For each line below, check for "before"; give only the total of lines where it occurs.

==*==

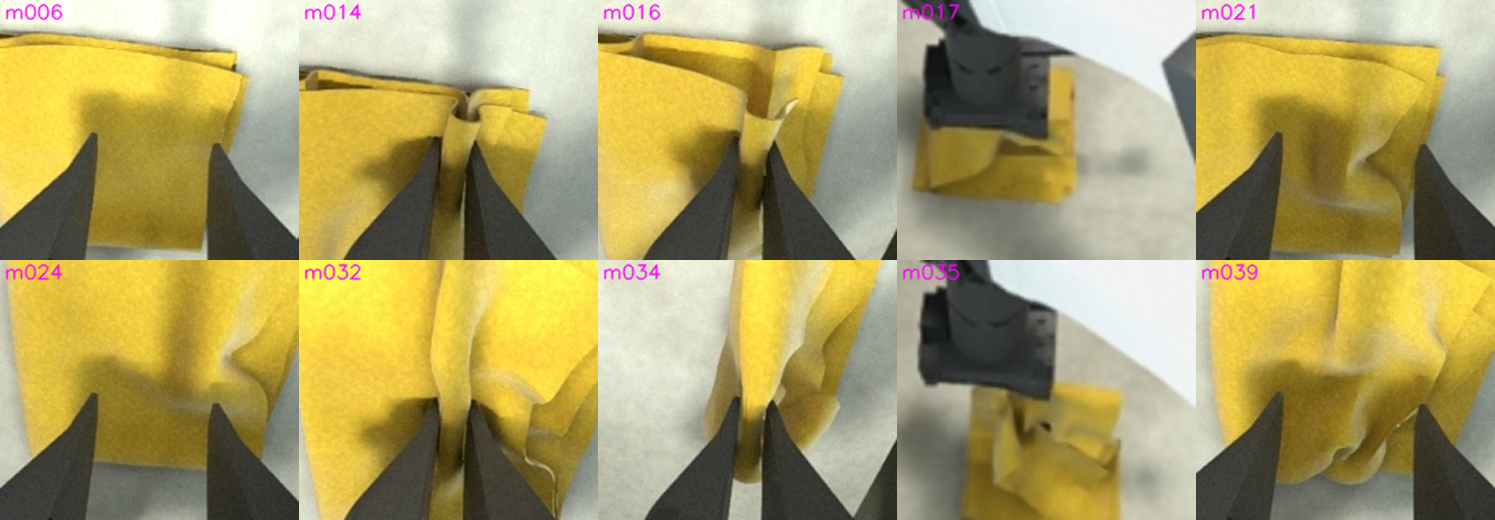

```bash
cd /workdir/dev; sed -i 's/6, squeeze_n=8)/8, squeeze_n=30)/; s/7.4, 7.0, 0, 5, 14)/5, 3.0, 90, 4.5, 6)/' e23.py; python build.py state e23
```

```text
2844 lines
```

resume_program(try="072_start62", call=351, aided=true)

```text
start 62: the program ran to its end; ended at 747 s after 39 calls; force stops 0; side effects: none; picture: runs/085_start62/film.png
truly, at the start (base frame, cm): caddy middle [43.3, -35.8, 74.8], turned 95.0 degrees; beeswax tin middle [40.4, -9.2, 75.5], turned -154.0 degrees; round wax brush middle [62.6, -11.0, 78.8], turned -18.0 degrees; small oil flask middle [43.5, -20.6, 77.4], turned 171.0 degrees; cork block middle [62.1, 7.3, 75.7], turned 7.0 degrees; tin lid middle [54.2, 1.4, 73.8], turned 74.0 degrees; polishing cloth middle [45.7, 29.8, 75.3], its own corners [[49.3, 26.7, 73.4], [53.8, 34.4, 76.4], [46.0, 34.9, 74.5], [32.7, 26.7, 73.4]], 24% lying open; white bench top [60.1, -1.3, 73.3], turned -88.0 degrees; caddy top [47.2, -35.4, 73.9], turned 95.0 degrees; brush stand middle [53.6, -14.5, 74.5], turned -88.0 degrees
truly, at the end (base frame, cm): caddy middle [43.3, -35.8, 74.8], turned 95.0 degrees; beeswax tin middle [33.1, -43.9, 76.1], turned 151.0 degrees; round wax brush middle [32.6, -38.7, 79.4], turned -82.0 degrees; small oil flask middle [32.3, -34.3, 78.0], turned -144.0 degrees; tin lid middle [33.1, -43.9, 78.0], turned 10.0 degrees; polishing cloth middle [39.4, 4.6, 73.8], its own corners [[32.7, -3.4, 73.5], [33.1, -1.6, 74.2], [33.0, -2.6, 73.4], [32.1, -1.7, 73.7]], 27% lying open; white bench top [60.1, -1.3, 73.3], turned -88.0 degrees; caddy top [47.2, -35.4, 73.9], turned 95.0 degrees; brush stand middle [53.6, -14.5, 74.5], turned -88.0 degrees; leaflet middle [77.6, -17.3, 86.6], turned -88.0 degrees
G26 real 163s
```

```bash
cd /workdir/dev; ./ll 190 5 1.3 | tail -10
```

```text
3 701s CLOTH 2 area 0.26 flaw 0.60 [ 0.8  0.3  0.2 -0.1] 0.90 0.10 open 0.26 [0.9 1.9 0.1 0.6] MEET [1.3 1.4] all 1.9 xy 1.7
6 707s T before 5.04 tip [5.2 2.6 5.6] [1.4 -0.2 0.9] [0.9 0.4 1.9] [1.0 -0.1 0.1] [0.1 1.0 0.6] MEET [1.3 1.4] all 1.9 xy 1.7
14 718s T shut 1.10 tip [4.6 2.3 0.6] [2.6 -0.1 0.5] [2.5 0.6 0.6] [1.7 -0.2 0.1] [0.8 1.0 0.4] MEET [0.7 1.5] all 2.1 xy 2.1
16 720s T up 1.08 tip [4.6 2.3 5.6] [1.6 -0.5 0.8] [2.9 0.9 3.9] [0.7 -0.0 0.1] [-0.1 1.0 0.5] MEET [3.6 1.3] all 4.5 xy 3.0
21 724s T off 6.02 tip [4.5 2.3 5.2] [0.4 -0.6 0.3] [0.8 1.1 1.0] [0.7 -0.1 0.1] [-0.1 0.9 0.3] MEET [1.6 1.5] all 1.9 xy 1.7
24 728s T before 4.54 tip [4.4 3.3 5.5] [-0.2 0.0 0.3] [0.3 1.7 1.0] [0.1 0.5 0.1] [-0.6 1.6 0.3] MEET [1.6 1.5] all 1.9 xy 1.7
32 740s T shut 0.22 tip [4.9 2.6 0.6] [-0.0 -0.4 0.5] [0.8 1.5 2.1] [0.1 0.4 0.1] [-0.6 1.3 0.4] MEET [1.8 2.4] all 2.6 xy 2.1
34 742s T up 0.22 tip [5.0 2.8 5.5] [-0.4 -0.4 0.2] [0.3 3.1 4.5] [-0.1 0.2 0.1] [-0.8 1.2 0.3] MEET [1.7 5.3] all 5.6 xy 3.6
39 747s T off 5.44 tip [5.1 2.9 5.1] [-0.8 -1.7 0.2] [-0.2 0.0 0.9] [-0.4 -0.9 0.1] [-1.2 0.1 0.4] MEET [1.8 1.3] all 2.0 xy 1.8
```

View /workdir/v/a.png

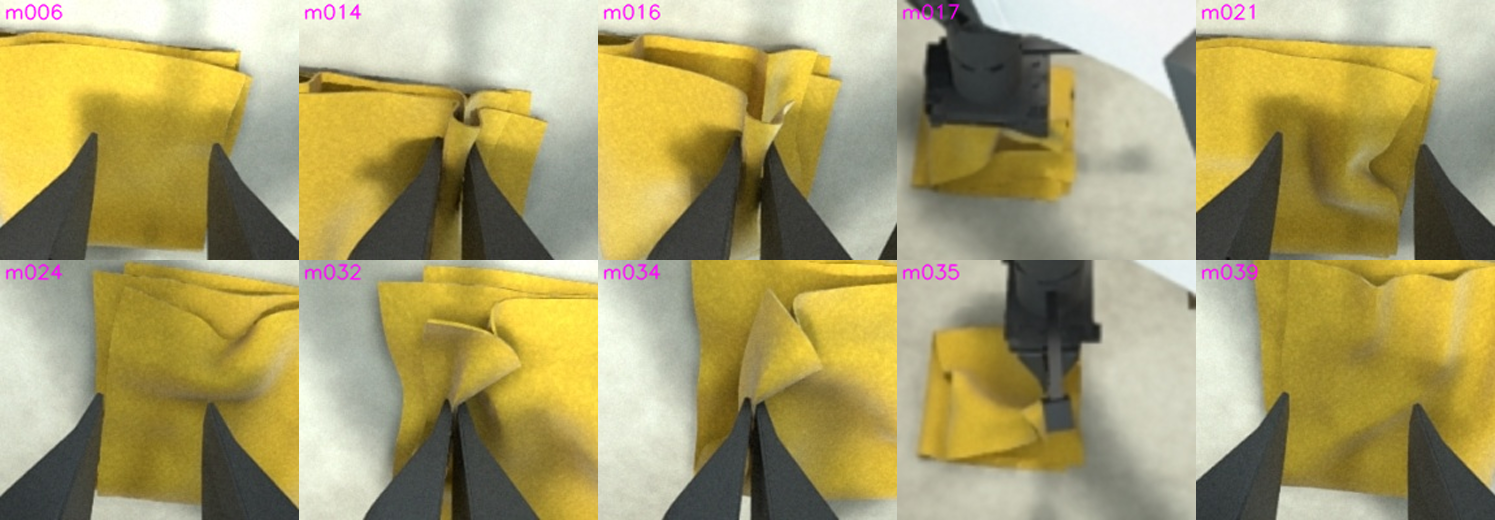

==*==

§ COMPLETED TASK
2